En la víspera de este Día de Andalucía, enseño a mis alumnos el significado de la palabra cosmopolita: aislados entre valles y minas abandonadas, no le ven utilidad a aprender palabras de más de dos sílabas, pero ésta sí es importante. Hubo dos o tres generaciones de griegos provocadores, libertinos, salvajes y sabios que llenaron ese término de ramas y de pájaros, que le prestaron una solidez que luego se desmoronó. Eran los tiempos en que los imperios se alargaban hasta Oriente, en que las religiones se hacían mestizas, en que el eclecticismo alcanzaba por igual a los frutos del mercado y las ideas del ágora: apenas un siglo antes, el joven dios Alejandro había unido bajo su puño a griegos y bárbaros, mezclando Macedonia con Egipto y Persia hasta las columnas de Levante. Alejandría era esa estación de encuentros imposibles donde se contaminaban las lenguas, los alimentos, las filosofías y los templos, en un sistema de vida único que poseía idéntica validez, idéntica extrañeza, para cualquier hombre de cualquier raza o credo: era la ciudad enferma de Cavafis, el museo kitsch que canta Terenci Moix. En aquel imperio, como en los que vendrían del Mediterráneo, nadie era extranjero porque todos lo eran. Allí los griegos aprendieron a pensar de otra manera. Platón, nos cuenta Diógenes Laercio, poseía hermosas alfombras y amaba Atenas sobre todas las cosas; Aristóteles, lleno de anillos, era incapaz de concebir otra forma de gobierno justo que no fuese la ciudad-estado. Diógenes, en cambio, vive en un tonel, se masturba en la calle, bebe de sus manos en las fuentes públicas. Cuando le preguntan de dónde procede, él responde con una palabra inventada: es kosmopolités, cosmopolita, ciudadano del cosmos, de todas partes. Allí donde va se siente entre hermanos, como Walt Whitman, o vague donde vague jamás se desprenderá de la sospecha de ser un advenedizo, un convidado de piedra; la patria, afirmaba Séneca, presunto andaluz, está donde nos hallamos a gusto.
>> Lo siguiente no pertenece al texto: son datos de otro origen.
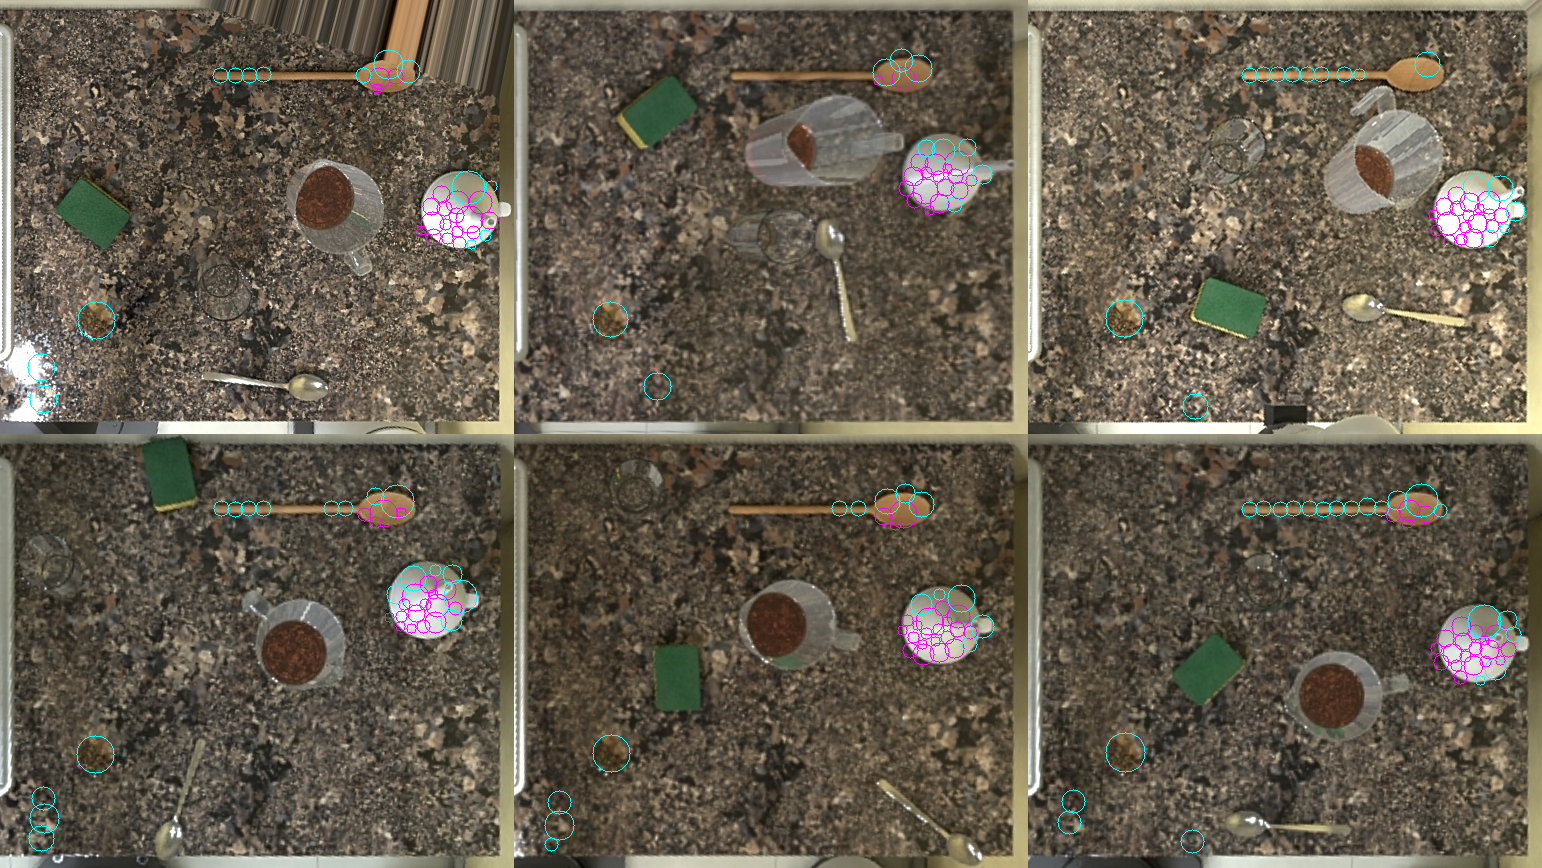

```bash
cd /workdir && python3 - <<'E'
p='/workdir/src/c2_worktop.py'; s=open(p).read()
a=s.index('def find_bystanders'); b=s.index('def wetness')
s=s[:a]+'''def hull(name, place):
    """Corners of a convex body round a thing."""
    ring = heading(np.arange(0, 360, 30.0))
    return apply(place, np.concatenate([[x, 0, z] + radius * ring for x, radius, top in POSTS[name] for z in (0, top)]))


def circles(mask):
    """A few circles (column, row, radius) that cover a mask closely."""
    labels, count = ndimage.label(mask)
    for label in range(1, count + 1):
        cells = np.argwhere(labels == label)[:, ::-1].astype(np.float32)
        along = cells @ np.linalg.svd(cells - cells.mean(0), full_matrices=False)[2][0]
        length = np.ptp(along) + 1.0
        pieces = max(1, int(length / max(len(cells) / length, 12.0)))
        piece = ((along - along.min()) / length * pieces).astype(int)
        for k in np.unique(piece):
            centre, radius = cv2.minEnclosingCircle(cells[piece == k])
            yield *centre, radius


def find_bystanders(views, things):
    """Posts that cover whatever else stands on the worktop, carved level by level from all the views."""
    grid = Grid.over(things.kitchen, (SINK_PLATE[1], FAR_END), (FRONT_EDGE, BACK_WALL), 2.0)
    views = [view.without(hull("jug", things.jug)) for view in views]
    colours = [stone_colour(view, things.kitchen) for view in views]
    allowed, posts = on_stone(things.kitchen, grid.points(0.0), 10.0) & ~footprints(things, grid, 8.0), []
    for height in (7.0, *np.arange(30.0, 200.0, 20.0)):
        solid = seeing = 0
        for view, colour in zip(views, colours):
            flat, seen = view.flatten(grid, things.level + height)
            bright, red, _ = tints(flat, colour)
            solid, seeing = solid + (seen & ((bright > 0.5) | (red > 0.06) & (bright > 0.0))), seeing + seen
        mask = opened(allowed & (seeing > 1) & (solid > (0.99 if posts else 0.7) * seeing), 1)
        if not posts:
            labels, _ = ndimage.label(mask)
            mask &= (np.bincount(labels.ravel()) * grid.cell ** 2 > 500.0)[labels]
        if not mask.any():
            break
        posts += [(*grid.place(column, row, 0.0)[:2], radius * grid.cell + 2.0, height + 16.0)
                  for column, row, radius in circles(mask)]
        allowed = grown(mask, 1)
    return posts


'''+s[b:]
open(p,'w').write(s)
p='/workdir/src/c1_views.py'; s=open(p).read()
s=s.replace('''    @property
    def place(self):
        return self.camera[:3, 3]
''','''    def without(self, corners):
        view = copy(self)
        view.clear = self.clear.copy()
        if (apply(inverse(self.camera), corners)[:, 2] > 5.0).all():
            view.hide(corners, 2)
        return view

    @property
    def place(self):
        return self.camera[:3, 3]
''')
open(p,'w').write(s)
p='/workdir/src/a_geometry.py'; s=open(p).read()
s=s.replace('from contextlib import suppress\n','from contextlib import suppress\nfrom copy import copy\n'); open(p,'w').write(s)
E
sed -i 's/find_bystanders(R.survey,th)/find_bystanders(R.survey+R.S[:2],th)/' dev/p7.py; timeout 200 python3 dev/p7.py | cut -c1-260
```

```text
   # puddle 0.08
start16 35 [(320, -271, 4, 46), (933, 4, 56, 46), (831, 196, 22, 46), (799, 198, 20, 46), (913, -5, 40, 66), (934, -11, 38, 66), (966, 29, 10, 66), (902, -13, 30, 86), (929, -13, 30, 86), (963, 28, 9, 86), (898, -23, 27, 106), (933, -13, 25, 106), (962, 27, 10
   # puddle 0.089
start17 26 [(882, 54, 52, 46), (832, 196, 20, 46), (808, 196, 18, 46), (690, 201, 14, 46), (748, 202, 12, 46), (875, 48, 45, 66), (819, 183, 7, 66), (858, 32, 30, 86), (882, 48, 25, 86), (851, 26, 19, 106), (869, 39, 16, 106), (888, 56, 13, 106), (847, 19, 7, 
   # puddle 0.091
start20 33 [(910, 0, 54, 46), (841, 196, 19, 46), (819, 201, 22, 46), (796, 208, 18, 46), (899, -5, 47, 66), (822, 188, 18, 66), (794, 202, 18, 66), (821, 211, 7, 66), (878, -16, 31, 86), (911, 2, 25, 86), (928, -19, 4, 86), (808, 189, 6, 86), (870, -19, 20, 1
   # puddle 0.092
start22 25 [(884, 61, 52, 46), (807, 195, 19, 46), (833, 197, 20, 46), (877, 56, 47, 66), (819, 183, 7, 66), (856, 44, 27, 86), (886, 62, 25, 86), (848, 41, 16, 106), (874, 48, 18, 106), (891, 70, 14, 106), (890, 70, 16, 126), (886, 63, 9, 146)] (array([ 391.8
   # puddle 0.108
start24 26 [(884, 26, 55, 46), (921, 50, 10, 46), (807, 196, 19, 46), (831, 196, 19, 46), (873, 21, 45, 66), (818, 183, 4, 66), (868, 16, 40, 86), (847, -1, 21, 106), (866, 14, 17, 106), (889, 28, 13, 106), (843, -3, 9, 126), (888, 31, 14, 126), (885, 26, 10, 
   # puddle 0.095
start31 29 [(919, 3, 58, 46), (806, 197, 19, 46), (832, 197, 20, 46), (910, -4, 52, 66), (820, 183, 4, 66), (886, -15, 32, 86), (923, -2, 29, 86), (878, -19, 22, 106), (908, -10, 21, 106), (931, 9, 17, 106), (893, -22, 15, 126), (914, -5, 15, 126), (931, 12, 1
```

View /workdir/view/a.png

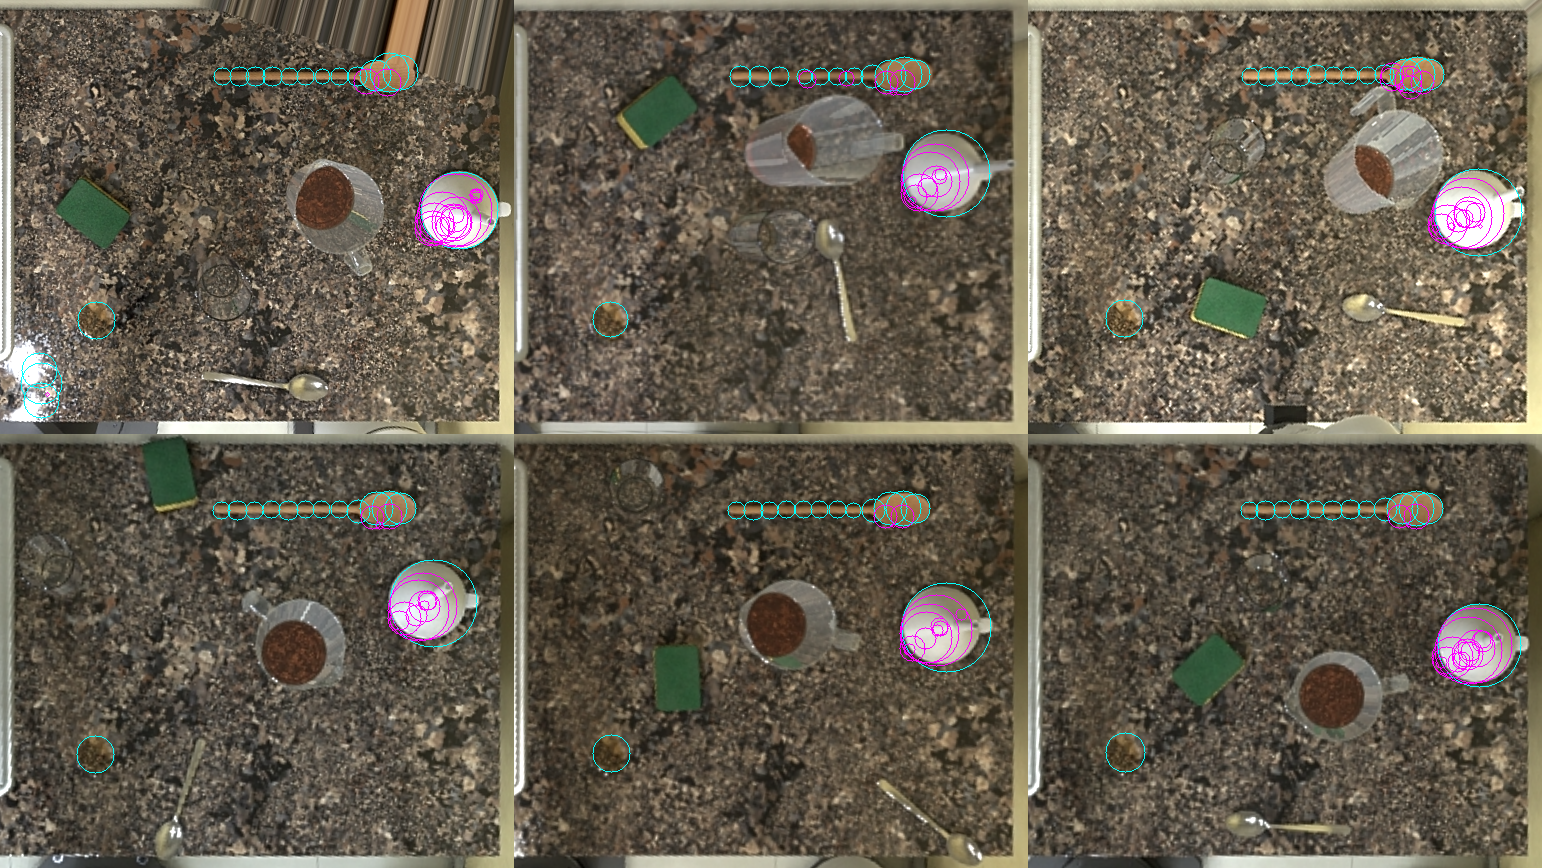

Platón y Aristóteles han tenido muchos discípulos, Diógenes bastante pocos. Aquel amor por la adulteración y la mezcla, por la pura libertad del alma para escoger azarosamente sus raíces, se ha encarnado en escasas ocasiones en la rabiosa historia de nuestro Occidente: se me ocurren dos o tres Babilonias amenazadas, el París previo a la invasión prusiana, la Viena previa a la Primera Guerra Mundial, el Berlín previo a la Segunda. El resto han sido las banderas, los himnos, los cuadros conmemorativos, los documentos de identificación, las Reales Academias y los misioneros; cediendo a su más pedestre instinto de territorialidad, el ser humano toma las tijeras y corta los mapas en pedacitos, inventa patrias, busca grupos sanguíneos, fabrica ilustres antecesores en los que poder invertir una respetable cantidad de bronce o mármol. Hoy hacemos honores a la bandera que nos separa de los catalanes, de los austriacos, de los siberianos, de los bereberes. Es el precio que tenemos que pagar, supongo, por el bienestar social y la estabilidad psicológica: aquellos sabios cosmopolitas y apátridas vivían en el arroyo, se rascaban la sarna con teja, eran indigentes y felices. Nosotros tenemos nuestros frigoríficos y por eso debemos defenderlos de los inmigrantes.